Ettore Lombardi (Napoli, 12 agosto 1933Roma, 12 giugno 2006) è stato un cantante e compositore italiano.

Biografia[modifica | modifica wikitesto]

L'artista debutta giovanissimo, alternando la sua carriera di compositore e autore con quella di cantante. La prima affermazione importante avviene nel 1955, allorché si aggiudica il primo premio per il brano " Suspiranno mon amour " cantato da Nilla Pizzi al Festival di Capri. Nel 1959, al Festival della Canzone Marinara di Ischia, si aggiudica il secondo premio con il motivo " Ischia 1600 " cantato da Elio Mauro e Gino Latilla. Come autore e compositore ritorna in gara nel 1960 alla rassegna "Due giorni della canzone napoletana", dove propone " 'A pianta 'e stelle "," 'O ffuoco ", " 'E mmane 'e luna " e " Dint'o scuro ", affidate rispettivamente a Peppino Di Capri, Mina e Paola Orlandi.
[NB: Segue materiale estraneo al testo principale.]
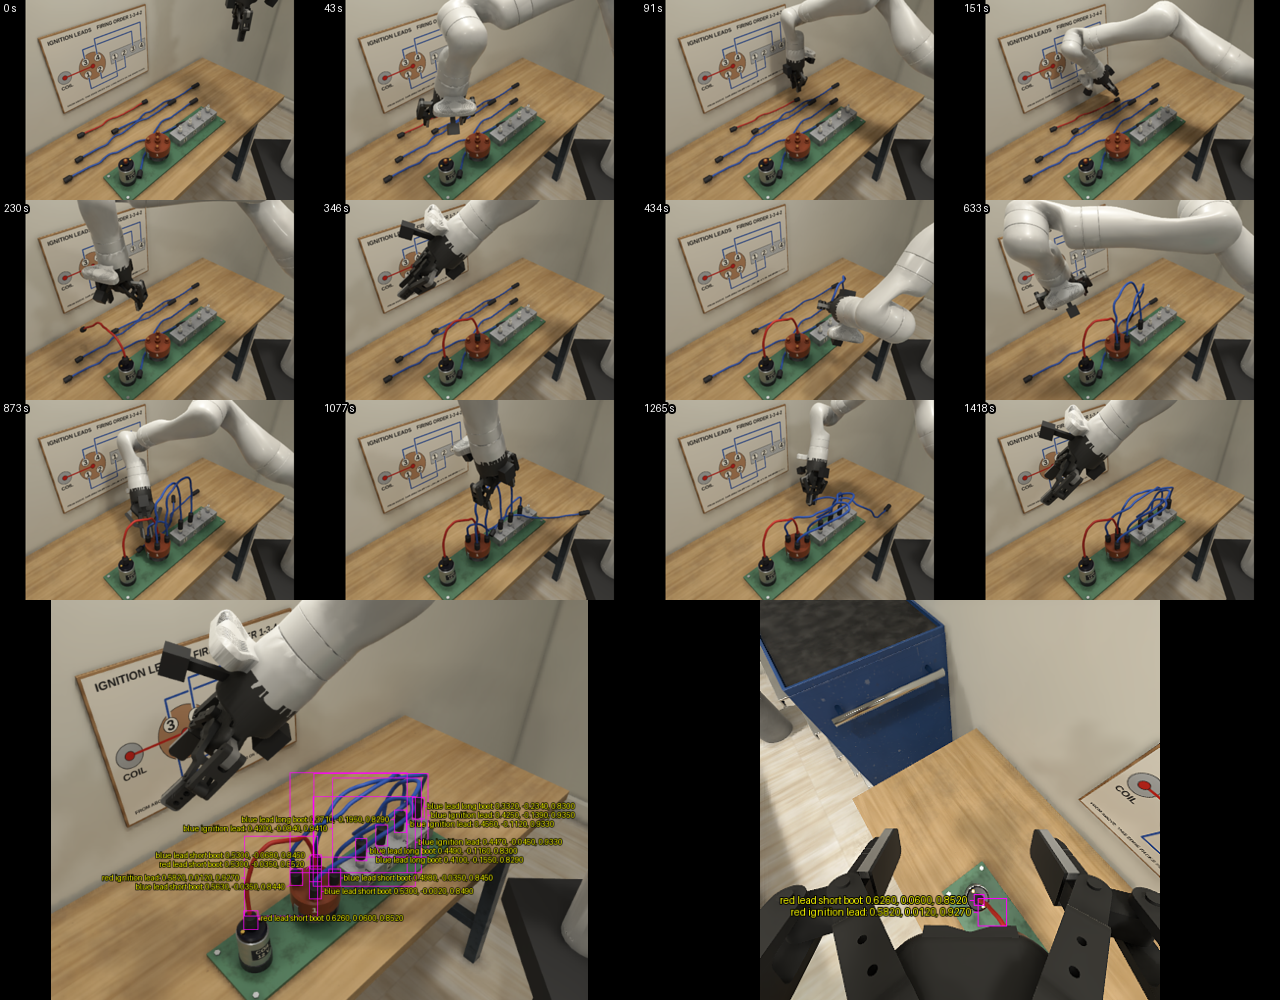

Due anni dopo, partecipa al Festival di Napoli con il brano " Preghiera napulitana ", cantato da Aurelio Fierro e Nunzio Gallo. Alla stessa manifestazione ritorna nel 1965, dove propone il motivo " Scordame " interpretato da Gloria Christian e Roy Silver.

Firmato un contratto discografico per l'etichetta Columbia, incide i brani " Fasulillo " cui segue " E noi siamo al mondo ". Nel 1967 partecipa come autore e cantante al XV Festival di Napoli con il motivo " E facimmmece 'a croce ", abbinato a Don Backy. Dopo la parentesi festivaliera, orienta la sua attività nei night e nelle sale da ballo, soprattutto nei club della Versilia. Nel 1970, con il fratello Guido, realizza uno spettacolo intitolato "Angolo della Canzone" che riscuote unanimi consensi in tutta Italia. Nel 1974 partecipa al programma "Concerto per Napoli", dove propone l'antica " Serenata napoletana " e " 'A pianta 'e stelle ". Nello stesso periodo gira i maggiori palcoscenici della penisola con il recital di canzoni "Allora forse saremmo una nazione", in compagnia del fratello Guido e di Aldina Martano. Nel 1981, con Marisa Laurito e Lina Sastri, prende parte al programma televisivo "Canzonette di storia napoletana" di cui firma anche i testi e che ottiene un lusinghiero successo. Nel 2000 decide di ritornare alla musica, registrando il 33 giri " La mia Napoli " per l'etichetta Edibi.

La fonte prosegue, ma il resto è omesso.